Anomaly or outlier detection plays an important part in detecting intrusions in real world applications such as credit card frauds, customer behavior changes, defects in manufactured goods or devices etc., and to find out the deviated data instances. In this paper, to overcome the problems in anomaly detection we propose an algorithm of online oversampling principal component analysis osPCA. By using online updating technique, we detect the existence of anomalies in large scale data. Our approach is efficient and more interested in large scale or online problems .We can extract the principal direction of data by oversampling the target instance. Since the anomaly of the target instance is determined according to the difference of resultant principal eigenvector, the osPCA need not to perform eigen analysis. Our proposed construction is more special for online applications. When compared with other anomaly detection algorithms and PCA methods, our tentative outcomes confirm the achievability of our anticipated method is both efficient and accurate.

INTRODUCTION

As we know that anomalies or outliers are deviated small data instances in continuous observation of large scale online data. The method that is used to detect those anomalies is called anomaly detection or outlier detection. Basically these anomalies are found in real time applications such as credit card frauds, customer behavior changes, defects in manufactured goods or devices etc.,. Since only small amount of data is known in the above real world applications, it made an interesting challenge to researchers to find anomalies in unseen data. The presence of abnormal or deviated data in large scale may affect the solution model and its properties such as delivery and major instructions of data. Since anomaly detection needs to detect anomalies in unseen data i.e., unsupervised data machine learning is essential.
Adding and removing of outliers or abnormal data instances may lead to change in the final resulting data. So ‘Leave one out’ strategy is used to calculate the principal direction of the data set not including the presence of target instance. The difference in resultant principal direction will determine the presence of anomalies or outlierness. The accurate target instance is identified with the help of the difference between the eigen vectors. One can identify the outlier data by ranking the variations score of all the data points .This frame work is known as decremental principal component analysis (dPCA).This dPCA is efficient in the medium scale data instances where as in large scale data their differences in principal directions are not considerable. To overcome this difficulty, we proceed to the oversampling strategy which duplicates the target instance and osPCA is performed on oversampled datasets. Since the osPCA is performed on duplicates the effect of anomaly is reduced and its detection becomes easier.
Though we combined the LOO outlier detection method and oversampling technique, for each target instance everyone need to generate the covariance matrix which increases the computational weight. This feature in osPCA is not suitable for our real world large scale data or online applications. If we consider the power method to osPCA which gives reduced PCA solutions, but it needs lot of storage memory to store the covariance matrices which cannot be extensive to our online applications. For those reasons we propose an Online updating Technique to osPCA. Our proposed approach will permit us to calculate the reduced eigen vectors efficiently exclusive of eigen analysis and there is no need to store the covariance matrix. When compared with previous PCA methods and other outlier detection algorithms our proposed online updating osPCA will give good results irrespective of their computational costs and memory storage which is very suitable for our online streaming applications.

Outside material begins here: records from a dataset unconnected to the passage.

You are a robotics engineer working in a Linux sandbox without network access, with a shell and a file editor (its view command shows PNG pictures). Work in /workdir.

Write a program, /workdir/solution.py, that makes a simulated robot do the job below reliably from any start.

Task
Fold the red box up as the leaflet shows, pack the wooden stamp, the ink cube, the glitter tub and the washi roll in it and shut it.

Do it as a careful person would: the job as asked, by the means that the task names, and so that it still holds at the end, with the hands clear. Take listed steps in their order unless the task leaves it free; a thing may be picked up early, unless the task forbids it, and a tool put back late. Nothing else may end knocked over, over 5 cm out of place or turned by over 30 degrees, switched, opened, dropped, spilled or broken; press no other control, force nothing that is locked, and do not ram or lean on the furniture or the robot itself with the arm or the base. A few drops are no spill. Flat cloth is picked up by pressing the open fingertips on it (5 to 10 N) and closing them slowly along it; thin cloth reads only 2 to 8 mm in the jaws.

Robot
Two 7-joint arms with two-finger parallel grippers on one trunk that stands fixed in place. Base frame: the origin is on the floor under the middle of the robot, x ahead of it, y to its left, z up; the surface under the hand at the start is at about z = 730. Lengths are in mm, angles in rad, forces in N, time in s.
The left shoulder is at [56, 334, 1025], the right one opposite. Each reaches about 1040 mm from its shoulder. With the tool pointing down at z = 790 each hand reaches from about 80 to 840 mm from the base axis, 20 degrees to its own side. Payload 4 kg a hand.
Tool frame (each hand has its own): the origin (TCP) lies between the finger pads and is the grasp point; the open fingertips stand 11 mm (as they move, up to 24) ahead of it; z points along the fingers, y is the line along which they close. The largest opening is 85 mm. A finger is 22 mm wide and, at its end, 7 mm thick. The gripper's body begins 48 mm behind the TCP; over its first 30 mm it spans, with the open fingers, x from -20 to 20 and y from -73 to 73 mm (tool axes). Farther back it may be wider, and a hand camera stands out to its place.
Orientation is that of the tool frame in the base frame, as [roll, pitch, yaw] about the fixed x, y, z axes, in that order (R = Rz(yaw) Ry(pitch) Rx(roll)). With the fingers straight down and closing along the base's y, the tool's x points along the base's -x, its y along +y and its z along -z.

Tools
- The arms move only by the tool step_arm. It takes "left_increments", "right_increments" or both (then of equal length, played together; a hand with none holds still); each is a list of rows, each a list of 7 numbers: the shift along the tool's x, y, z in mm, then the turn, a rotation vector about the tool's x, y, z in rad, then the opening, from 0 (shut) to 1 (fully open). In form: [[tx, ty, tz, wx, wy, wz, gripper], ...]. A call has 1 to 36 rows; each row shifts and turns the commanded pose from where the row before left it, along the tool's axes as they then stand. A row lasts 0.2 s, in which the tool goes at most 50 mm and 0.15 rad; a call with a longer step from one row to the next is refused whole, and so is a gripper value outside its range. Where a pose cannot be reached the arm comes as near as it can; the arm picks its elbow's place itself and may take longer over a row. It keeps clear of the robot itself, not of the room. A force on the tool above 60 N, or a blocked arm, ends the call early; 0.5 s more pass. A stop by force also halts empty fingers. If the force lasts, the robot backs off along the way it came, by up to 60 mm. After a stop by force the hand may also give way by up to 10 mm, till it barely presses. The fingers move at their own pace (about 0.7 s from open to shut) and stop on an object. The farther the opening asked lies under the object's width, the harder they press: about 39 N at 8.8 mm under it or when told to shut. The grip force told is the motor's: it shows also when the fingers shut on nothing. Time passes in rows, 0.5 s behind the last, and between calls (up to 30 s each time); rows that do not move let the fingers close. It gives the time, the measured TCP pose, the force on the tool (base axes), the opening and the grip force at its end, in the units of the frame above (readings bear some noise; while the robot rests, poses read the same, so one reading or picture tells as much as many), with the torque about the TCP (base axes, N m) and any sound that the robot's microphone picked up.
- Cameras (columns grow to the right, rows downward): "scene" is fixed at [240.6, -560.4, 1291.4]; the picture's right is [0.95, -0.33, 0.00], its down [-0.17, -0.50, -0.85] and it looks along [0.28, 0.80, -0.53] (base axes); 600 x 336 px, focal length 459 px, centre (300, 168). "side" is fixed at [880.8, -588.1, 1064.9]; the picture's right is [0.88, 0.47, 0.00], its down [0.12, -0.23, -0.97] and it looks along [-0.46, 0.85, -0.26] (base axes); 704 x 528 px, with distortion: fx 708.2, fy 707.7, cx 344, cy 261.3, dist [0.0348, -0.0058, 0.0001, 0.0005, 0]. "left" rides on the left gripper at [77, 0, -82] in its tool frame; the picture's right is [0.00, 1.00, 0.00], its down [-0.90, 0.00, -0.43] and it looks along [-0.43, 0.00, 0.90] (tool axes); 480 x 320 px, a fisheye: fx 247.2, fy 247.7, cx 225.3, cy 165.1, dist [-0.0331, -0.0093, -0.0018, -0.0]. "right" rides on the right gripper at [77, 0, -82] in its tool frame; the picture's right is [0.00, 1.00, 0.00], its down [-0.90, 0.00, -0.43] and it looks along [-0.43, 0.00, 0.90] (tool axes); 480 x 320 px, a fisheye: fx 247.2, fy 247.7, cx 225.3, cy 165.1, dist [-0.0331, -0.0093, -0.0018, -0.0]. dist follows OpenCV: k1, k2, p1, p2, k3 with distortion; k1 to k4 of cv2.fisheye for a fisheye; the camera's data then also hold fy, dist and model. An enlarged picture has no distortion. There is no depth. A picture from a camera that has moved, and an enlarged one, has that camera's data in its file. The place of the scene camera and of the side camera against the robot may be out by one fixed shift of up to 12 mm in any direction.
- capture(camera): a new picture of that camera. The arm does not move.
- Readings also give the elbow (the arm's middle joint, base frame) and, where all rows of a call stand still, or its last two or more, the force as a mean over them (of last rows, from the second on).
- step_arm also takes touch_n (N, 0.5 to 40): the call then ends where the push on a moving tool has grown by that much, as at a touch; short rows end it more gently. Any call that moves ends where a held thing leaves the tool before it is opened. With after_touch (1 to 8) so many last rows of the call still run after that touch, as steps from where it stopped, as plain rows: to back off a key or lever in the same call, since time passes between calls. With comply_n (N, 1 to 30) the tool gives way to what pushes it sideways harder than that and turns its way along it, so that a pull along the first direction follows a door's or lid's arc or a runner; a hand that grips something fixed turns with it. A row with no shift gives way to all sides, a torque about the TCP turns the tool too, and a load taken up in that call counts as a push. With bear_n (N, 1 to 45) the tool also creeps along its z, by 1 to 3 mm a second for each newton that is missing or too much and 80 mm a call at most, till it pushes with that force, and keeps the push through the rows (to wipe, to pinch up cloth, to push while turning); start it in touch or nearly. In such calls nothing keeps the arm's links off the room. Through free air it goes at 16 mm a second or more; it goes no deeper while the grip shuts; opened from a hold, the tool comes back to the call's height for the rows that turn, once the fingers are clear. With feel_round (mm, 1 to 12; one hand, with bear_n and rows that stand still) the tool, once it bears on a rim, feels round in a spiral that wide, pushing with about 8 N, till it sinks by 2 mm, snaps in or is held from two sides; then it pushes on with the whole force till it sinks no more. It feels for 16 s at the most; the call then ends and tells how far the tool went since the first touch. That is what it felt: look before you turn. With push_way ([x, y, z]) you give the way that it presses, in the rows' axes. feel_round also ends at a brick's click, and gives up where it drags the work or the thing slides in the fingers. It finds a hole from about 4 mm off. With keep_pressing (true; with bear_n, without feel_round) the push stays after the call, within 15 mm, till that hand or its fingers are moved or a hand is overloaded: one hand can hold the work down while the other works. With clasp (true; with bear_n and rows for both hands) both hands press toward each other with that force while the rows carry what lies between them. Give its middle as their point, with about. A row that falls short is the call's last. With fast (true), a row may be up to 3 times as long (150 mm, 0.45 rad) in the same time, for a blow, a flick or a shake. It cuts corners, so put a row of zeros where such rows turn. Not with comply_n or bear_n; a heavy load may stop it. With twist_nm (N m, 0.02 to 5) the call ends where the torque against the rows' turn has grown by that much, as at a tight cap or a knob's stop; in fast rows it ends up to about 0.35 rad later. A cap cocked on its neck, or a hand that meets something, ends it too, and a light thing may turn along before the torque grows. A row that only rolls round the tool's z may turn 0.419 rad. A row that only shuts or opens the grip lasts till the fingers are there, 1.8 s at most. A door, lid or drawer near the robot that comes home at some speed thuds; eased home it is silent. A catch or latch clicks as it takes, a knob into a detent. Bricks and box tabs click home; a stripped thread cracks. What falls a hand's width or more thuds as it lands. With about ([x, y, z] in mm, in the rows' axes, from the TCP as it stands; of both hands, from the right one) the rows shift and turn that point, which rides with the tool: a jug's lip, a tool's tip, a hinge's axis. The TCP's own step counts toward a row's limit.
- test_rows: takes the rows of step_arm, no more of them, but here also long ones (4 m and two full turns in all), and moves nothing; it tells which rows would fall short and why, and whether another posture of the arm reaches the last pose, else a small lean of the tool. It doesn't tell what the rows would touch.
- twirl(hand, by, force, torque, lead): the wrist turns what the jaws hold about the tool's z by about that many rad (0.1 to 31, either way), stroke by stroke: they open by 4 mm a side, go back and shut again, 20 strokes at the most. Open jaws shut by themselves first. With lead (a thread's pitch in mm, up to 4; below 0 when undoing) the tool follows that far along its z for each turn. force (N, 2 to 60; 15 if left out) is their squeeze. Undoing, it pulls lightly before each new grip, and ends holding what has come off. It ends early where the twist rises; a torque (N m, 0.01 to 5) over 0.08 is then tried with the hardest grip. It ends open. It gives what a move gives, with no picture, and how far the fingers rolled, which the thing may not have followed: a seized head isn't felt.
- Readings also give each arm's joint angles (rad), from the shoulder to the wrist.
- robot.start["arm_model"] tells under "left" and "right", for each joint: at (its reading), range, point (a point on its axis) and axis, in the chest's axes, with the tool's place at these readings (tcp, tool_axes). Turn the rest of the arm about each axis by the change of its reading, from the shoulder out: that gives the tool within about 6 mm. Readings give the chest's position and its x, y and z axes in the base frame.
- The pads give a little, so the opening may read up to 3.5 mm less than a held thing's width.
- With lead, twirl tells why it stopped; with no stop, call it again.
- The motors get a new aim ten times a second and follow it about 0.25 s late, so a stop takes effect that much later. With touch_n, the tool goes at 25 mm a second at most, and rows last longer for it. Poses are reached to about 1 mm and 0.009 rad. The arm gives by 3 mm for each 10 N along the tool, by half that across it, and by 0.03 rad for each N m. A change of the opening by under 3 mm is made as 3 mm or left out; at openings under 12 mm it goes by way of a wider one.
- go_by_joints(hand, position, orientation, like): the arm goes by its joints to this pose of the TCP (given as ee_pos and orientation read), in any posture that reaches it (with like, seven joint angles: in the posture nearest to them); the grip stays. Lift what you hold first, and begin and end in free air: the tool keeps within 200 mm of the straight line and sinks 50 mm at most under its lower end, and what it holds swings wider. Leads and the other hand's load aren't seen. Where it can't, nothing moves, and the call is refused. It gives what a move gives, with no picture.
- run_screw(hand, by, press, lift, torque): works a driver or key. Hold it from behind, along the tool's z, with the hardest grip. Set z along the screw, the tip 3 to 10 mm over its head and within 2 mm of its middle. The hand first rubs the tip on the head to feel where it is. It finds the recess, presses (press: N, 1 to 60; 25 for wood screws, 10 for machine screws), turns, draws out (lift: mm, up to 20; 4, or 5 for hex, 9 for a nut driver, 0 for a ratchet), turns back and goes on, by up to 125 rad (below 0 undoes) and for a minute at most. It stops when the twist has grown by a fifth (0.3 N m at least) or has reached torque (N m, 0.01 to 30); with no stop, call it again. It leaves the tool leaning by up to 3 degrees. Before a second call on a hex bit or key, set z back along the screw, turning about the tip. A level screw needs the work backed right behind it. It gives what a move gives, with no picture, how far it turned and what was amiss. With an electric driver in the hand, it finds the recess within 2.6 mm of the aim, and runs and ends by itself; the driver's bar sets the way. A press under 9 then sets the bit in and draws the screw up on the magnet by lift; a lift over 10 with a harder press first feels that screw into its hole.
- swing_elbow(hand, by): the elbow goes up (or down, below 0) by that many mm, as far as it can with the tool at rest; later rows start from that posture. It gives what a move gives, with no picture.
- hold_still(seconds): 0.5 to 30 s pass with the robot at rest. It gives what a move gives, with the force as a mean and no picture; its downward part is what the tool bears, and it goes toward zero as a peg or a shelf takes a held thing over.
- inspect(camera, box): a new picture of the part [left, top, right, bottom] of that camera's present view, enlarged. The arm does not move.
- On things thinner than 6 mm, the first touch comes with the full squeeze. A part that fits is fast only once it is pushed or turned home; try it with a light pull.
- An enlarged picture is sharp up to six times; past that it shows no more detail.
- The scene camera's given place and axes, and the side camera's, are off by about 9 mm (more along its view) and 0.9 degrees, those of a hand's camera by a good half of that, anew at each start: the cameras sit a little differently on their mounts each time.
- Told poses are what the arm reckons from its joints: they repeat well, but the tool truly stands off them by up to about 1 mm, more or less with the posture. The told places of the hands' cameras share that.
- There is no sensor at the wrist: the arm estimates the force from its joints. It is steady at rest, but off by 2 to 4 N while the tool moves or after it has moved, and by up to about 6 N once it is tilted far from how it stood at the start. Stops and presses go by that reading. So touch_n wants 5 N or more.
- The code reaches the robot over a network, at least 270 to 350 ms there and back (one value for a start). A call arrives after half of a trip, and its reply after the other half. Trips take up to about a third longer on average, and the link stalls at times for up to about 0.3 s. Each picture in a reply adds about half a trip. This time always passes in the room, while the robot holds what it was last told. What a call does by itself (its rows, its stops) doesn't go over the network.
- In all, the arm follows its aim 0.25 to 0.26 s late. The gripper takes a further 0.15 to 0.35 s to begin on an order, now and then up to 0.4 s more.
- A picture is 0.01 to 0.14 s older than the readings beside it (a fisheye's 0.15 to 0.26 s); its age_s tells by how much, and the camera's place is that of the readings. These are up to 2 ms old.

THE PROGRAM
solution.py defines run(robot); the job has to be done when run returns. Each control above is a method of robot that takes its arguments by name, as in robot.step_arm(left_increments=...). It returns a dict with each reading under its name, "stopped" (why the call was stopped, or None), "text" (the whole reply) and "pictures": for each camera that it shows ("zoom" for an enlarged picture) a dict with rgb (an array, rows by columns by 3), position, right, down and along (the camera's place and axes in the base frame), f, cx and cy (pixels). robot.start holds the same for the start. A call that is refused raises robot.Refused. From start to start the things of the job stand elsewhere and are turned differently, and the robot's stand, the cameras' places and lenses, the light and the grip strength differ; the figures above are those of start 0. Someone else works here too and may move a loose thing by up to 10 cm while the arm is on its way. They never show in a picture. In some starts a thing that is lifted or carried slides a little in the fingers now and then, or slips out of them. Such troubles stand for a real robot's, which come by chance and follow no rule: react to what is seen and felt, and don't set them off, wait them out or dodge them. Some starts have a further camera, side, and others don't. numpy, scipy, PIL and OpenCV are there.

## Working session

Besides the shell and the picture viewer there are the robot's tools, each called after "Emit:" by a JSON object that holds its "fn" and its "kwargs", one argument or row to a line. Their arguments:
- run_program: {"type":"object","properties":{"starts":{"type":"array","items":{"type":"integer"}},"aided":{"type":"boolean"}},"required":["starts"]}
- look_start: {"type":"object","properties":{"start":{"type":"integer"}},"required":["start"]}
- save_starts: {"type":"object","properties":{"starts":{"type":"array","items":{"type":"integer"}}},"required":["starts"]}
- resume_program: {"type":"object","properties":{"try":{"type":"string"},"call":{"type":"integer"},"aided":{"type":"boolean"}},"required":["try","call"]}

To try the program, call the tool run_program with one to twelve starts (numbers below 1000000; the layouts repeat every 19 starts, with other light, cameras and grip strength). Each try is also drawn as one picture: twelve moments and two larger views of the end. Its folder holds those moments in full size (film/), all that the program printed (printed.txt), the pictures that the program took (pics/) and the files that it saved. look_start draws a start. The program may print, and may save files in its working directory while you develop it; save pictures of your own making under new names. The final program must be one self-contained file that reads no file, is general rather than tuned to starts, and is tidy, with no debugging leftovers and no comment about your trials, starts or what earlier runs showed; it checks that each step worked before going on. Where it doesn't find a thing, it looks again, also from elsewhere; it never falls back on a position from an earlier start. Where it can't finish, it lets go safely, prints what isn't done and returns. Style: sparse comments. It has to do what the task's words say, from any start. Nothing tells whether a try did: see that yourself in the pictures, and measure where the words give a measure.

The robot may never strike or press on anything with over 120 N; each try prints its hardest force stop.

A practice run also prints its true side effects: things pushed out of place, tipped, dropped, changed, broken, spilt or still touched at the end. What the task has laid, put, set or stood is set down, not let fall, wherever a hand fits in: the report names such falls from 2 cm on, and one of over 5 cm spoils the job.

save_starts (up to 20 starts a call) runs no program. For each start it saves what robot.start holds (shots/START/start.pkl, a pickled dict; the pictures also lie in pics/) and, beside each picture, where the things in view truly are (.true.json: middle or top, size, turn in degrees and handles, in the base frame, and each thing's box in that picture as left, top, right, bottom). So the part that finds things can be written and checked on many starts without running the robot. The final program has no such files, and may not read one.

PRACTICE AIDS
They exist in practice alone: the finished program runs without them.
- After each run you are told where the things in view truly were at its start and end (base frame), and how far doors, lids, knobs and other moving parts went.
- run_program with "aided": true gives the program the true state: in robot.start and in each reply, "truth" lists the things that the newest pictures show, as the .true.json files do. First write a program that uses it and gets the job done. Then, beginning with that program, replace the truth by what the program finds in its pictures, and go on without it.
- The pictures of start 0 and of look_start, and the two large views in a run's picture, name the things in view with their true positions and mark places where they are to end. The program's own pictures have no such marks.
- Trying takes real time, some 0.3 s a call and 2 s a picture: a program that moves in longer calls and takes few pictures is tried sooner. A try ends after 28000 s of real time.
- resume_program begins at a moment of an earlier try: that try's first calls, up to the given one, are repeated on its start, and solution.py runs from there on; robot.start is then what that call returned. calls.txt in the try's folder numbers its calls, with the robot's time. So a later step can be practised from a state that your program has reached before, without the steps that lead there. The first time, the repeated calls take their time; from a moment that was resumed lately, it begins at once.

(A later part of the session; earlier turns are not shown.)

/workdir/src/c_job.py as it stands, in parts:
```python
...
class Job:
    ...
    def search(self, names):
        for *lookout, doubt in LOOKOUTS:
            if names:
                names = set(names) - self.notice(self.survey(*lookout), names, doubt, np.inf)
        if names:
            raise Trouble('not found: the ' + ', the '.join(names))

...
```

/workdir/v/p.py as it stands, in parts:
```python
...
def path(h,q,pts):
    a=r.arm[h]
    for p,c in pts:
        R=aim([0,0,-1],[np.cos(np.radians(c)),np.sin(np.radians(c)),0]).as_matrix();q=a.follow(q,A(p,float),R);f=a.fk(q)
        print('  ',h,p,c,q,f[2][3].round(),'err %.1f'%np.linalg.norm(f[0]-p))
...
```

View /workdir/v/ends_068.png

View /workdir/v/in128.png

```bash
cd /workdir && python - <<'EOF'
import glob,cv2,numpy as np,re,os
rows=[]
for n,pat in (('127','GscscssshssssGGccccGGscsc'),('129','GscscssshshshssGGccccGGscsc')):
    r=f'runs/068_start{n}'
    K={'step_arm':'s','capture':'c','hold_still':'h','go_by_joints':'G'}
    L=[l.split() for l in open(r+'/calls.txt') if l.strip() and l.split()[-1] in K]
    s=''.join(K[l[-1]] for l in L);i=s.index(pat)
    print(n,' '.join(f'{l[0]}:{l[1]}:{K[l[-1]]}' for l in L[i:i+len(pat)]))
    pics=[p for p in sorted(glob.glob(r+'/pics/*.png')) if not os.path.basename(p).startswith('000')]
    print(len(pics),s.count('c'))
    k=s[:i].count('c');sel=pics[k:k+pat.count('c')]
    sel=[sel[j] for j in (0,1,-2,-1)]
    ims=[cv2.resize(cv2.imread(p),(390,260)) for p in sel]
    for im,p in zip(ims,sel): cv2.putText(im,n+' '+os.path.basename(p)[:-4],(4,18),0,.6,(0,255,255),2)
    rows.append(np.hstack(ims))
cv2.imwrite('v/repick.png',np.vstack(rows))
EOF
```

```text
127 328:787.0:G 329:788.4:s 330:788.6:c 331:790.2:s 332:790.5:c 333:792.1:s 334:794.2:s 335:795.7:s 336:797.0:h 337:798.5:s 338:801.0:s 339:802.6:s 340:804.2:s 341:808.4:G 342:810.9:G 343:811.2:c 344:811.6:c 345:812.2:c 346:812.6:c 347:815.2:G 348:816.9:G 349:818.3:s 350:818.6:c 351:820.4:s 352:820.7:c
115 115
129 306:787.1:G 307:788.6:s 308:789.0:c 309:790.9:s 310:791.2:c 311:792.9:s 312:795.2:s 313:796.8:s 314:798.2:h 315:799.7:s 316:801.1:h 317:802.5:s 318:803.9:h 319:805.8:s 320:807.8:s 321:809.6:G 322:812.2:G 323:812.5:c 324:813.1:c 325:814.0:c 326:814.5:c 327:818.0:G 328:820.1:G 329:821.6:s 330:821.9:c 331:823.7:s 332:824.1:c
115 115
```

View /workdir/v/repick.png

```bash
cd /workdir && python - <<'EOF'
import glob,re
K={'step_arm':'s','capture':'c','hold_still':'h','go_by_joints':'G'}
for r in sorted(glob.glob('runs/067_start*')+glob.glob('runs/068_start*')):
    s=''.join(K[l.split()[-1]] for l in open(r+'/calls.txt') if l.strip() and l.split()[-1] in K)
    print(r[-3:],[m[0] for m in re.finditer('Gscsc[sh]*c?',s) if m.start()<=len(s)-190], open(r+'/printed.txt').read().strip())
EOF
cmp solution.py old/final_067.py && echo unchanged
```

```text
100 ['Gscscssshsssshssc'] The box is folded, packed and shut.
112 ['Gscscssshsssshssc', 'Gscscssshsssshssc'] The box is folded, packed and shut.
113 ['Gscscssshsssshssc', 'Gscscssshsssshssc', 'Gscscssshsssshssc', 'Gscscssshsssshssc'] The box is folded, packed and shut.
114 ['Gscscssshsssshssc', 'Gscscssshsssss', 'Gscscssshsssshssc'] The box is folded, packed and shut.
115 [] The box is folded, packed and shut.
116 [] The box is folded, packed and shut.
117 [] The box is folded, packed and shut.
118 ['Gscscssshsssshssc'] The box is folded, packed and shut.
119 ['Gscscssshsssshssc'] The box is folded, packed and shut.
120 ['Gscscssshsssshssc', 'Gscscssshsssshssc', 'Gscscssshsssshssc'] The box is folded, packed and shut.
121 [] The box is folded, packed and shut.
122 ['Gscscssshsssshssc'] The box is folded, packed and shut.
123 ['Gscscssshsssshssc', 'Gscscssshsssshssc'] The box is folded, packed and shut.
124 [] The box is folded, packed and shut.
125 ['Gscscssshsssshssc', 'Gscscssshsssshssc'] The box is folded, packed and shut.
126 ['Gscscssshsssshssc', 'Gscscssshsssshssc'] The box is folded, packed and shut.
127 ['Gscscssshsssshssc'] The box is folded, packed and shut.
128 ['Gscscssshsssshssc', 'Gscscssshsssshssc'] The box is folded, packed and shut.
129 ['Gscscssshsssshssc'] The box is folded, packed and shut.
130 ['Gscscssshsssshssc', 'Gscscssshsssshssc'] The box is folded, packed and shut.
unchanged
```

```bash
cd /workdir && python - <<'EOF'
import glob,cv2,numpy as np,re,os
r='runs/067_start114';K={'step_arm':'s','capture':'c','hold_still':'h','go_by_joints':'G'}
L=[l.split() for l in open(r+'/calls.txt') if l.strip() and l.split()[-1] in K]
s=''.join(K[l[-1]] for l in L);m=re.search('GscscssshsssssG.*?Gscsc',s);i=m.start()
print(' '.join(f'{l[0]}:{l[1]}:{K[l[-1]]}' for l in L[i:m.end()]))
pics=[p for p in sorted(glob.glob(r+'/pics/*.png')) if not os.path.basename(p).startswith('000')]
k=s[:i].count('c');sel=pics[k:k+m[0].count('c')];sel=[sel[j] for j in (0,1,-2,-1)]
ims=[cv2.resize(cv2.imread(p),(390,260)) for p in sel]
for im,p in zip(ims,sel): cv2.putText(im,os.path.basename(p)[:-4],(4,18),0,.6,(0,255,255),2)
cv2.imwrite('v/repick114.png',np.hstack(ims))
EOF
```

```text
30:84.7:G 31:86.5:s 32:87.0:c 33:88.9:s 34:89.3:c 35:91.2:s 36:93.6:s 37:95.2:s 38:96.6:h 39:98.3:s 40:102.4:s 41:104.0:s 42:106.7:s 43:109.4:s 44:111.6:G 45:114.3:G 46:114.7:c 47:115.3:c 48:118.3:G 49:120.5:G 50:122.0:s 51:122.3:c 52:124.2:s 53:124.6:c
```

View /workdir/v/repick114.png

ONLINE UPDATING OVER-SAMPLING PCA TECHNIQUE FOR OUTLIER DETECTION

Practically, the presence of single outlier in large dataset may not affect the difference in principal directions .As discussed prior, Adding and removing of single outlier or abnormal data instance does not affect the resulting principal direction of the data If we consider normal PCA technique in a p-dimensional space, we need to perform n PCA analysis for a dataset with n data instances which computationally not possible. For detailed derivations of osPCA, power method osPCA,online updating method osPCA refer to[3].
To overcome these issues, we proposed over sampling PCA combined with an online updating technique. The target instances are duplicated multiple times and intensify the affect of outlier somewhat than that of normal data. Determination of outliers in all target instances without giving up the computational costs and memory requirements is the only aim of our proposed online updating osPCA.In particular situation like ,the target instance itself is an outlier than our approach is to oversamplize its affect on the principal eigenvector. With this, instead of manipulative numerous eigenvectors cautiously, we can make attention towards the rough calculation and extraction of dominant principal directions in online trend.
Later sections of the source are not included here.